I traced the elegant lines of the bones and tendons in her hand. “I’d already fallen for you, despite what I said to Kieran. I didn’t know it wasn’t only lust and obsession. That I was already deeply and madly in love with you—your stubbornness and bravery, your kindness, and that delightful vicious streak that runs deep in you.” I grinned. “I just didn’t know that was what I was feeling because love…it wasn’t something I thought I deserved. Not after all my mistakes, the lives I’d taken, and the pain I’d caused others—the pain I caused you. The agony my actions were still going to bring you. It wasn’t even that I thought you’d never forgive me. It was that I couldn’t be forgiven and…” I trailed off, thinking about my brother and what he’d said about not telling Millicent they were heartmates.

My chest constricted. That was likely what drove Malik’s choice. He believed she couldn’t understand or forgive the things he’d done. That he wasn’t worthy of her love—of anyone’s, really. And despite our issues, that made me hurt for him.

I blew out a breath, forcing the tightness in my chest to loosen. “I hated seeing you in that cell, and I loathed leaving you there. Delano and Naill were to move you as soon as they could. They had to wait till they believed Jericho had left.” My lips thinned. “And for others in the keep to be occupied. They didn’t want to run the risk of being seen while moving you because New Haven had become a powder keg—more so than we even realized.”

A warm breeze rolled in through the window, playing with the strands of her hair. “I rode to Berkton as fast as I could, pushing Setti to his limits in that weather. The snow had eased off, but I knew I didn’t have long before it picked up again. When I arrived at the old manor, I…”

I really had no idea what I would have done if it had been my father there.

“Alastir was there, not the King.

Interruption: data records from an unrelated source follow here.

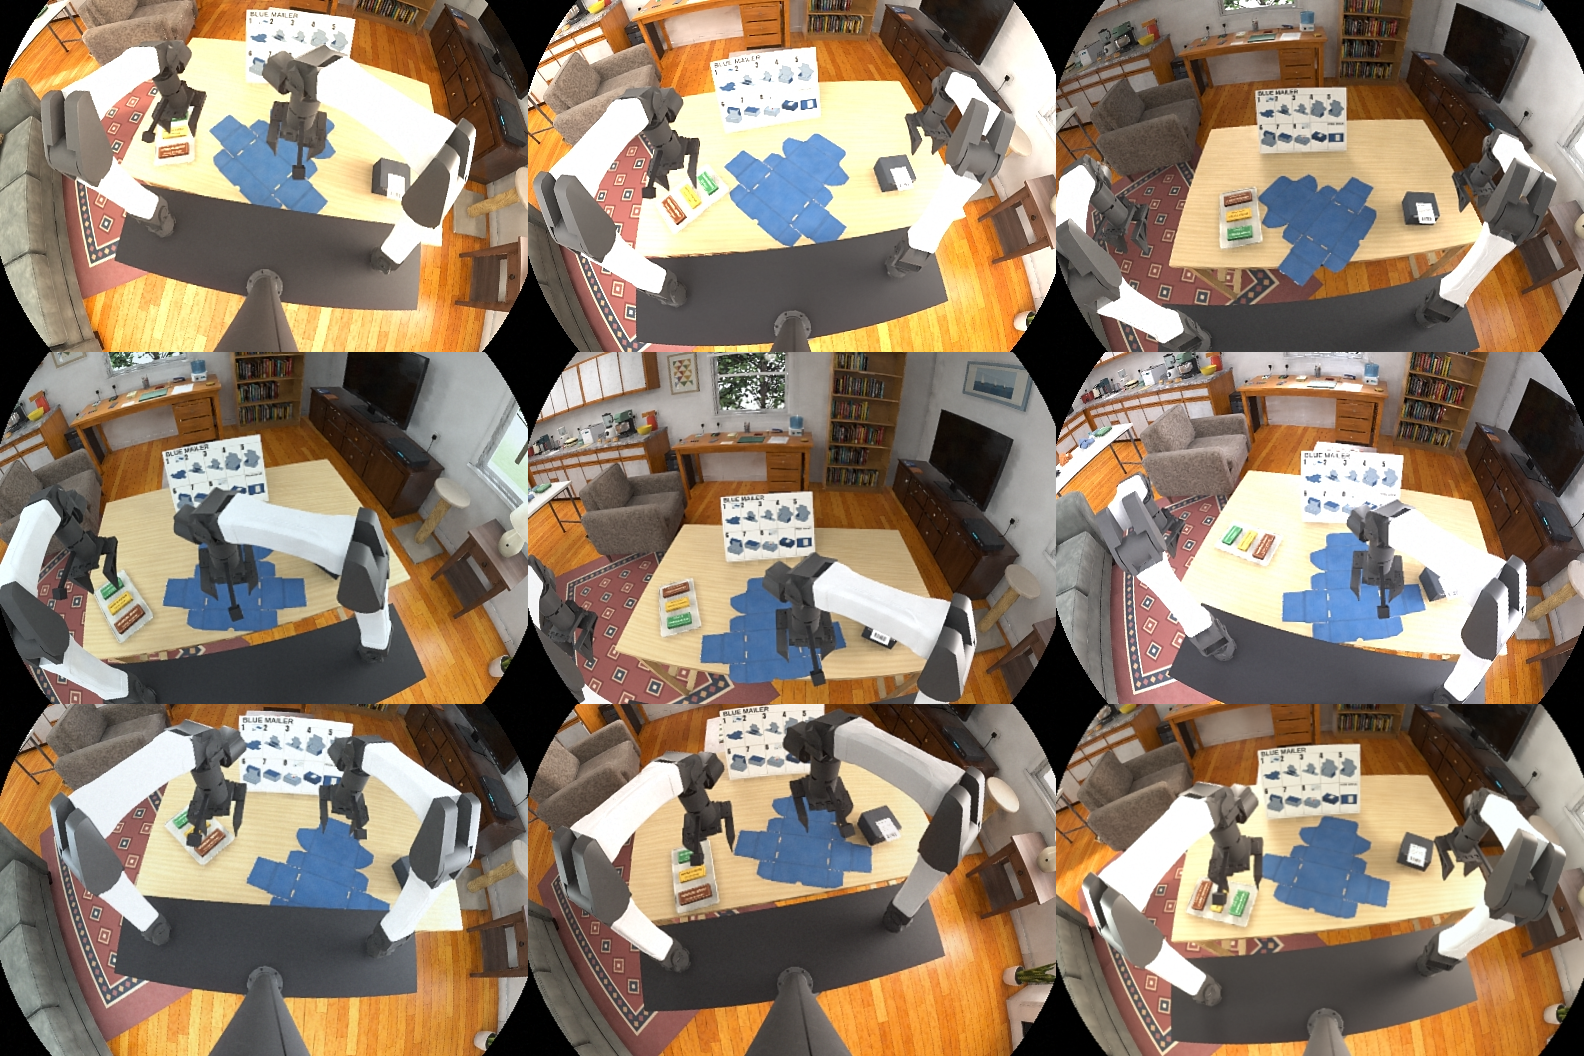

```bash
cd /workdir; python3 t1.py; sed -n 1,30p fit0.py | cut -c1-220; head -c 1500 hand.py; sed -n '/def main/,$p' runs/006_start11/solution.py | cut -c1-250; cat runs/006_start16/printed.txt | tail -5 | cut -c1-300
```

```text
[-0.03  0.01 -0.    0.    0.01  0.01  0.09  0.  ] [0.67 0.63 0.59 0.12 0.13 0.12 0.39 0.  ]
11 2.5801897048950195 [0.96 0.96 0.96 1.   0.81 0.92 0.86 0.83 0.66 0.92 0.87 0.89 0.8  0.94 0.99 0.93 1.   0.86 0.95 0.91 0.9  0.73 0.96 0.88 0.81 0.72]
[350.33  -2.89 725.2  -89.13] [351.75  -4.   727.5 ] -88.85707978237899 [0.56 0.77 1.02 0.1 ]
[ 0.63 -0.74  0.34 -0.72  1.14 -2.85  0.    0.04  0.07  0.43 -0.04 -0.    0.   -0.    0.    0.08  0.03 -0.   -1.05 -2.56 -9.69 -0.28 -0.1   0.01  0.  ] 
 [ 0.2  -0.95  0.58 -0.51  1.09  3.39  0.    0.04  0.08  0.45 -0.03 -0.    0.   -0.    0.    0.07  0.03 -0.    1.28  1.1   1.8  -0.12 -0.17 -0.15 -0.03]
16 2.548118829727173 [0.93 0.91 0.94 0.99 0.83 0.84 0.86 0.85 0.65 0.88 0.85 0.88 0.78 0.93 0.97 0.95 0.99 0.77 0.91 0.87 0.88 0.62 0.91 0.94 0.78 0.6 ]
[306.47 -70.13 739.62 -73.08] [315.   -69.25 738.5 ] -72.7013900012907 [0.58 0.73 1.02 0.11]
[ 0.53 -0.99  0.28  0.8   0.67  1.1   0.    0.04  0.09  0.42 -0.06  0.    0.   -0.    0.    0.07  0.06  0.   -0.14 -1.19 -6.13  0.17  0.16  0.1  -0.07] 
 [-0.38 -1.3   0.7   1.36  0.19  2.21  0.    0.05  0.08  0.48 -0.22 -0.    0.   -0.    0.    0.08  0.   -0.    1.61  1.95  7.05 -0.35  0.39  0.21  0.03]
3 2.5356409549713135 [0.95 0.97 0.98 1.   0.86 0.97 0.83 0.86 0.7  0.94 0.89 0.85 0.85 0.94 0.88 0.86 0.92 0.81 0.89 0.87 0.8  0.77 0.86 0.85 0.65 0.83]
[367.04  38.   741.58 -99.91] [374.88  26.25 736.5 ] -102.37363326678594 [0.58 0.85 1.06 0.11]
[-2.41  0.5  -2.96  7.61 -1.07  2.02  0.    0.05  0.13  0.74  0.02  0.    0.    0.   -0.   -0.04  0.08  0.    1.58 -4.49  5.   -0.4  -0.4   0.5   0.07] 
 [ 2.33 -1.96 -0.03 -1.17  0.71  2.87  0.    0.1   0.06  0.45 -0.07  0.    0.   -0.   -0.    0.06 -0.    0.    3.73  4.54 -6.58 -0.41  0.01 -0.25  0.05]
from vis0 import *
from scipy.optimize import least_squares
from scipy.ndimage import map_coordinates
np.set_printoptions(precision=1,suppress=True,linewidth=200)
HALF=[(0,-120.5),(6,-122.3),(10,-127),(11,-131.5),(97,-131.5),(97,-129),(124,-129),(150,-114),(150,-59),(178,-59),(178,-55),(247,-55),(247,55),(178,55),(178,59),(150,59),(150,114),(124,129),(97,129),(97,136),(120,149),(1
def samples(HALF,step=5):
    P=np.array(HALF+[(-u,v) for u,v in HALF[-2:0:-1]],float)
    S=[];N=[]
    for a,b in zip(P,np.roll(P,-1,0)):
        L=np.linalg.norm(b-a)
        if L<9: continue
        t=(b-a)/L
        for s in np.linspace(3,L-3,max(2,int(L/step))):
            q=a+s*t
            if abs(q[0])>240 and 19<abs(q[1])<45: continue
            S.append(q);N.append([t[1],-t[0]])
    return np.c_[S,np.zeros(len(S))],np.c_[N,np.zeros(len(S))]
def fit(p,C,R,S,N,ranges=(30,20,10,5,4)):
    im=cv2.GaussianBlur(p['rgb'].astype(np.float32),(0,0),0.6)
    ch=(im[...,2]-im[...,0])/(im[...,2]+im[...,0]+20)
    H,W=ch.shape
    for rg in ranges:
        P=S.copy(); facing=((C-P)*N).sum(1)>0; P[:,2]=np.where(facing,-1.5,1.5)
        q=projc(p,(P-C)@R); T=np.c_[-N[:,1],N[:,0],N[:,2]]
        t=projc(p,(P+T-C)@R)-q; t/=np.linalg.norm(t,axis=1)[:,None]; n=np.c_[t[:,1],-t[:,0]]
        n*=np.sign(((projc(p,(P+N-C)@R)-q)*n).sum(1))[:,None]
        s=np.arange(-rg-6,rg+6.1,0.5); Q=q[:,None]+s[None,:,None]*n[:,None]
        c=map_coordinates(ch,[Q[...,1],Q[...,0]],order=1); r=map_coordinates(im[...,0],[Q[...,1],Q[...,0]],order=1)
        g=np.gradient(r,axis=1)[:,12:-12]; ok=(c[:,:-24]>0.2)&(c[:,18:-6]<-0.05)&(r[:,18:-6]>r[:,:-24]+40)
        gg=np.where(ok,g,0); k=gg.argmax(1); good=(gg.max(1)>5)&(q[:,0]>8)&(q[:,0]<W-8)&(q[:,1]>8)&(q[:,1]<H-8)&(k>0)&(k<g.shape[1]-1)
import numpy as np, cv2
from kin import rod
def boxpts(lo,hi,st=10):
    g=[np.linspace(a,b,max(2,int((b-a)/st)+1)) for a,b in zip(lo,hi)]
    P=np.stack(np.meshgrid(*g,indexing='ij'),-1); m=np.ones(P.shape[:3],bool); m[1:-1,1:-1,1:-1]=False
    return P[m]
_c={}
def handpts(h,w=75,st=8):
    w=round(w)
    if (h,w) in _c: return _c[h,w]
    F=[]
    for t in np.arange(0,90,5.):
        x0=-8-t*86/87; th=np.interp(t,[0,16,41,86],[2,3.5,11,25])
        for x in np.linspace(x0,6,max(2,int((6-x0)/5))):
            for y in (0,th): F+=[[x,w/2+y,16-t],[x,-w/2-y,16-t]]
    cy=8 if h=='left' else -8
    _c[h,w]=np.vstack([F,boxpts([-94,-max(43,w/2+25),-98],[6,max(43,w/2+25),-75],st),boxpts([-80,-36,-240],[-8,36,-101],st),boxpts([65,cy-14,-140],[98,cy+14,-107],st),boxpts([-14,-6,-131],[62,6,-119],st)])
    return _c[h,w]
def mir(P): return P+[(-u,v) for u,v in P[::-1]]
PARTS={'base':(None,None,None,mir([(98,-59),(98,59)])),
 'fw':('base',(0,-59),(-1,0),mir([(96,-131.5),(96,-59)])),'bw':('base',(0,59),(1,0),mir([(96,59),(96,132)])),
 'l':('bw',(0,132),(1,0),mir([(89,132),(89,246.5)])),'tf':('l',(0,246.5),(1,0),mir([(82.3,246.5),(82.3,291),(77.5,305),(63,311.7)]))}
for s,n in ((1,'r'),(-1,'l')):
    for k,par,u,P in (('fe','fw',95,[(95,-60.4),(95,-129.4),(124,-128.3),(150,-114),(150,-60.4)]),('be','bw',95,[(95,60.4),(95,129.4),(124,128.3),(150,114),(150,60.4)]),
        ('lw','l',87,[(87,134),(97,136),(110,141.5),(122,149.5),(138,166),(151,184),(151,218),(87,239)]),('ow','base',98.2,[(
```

He’d convinced my father to remain in Atlantia because it was too much of a risk for him to be that deep in Solis. You already know that, but the relief I felt? I could’ve fallen to my knees. Alastir…he was a traitorous bastard at the end, and fuck him, but to this day, I’m glad he came.” I lifted her hand and pressed a kiss to the top.

“I was able to convince him that I had things handled and that the roads were too bad for his group to travel.” I glanced at the closed doors. “Emil helped there, being his ridiculous self. And Alastir? He didn’t push me. Wouldn’t. Honestly? I think the delay was a relief to him. You see, he didn’t know who you really were then. All he knew was that he was about to go and do something I’m not sure he wanted to do—something he’d assured my father he would do.”

I mulled that over, reconciling the Alastir I had grown up with, with the one who had killed. Who had ultimately betrayed us. “I used to think it was because he was a good—sometimes irritating—man. Now, I realize he just didn’t want more innocent blood on his hands. But that was before he saw who you were.”

My smile faded. “If my father had been there? He would’ve ridden to New Haven anyway, and I don’t know if I would’ve been able to change his mind,” I admitted in the quiet. “But I do know I would not have allowed him to hurt you.”

Turning her hand, I kissed the golden imprint. “I would’ve gotten people banished. Others killed. I would’ve split the kingdom.” The truth tasted like ash on my tongue. “I would’ve killed him,” I whispered. “Honest to gods, even then, before I could really understand what I felt for you—that you were my soul—I would’ve killed him.”

I lowered her hand. “But that didn’t happen. I got lucky there, but the luck didn’t last.” I soaked in the sight of the pink slowly returning to her cheeks, even as the image of her bloodless body being handed to me filled my mind, a memory I wouldn’t forget.

The breath I took burned a little. “The fear I felt when word of your attack reached me on the way back to the keep? I should’ve known then. Kieran did.” I threaded my fingers through hers. “More so than before. He saw my panic, what I was willing to do to save you. Anyone else? Kieran would’ve destroyed them for stabbing me. But you? Don’t get me wrong. There was a moment when instinct took over. You hurt me. That initial response is beyond his control. But me stopping him wasn’t the reason he didn’t give in to it. He knew. That was why he let you live.” I squeezed her hand. “He already knew that I was in love with you.”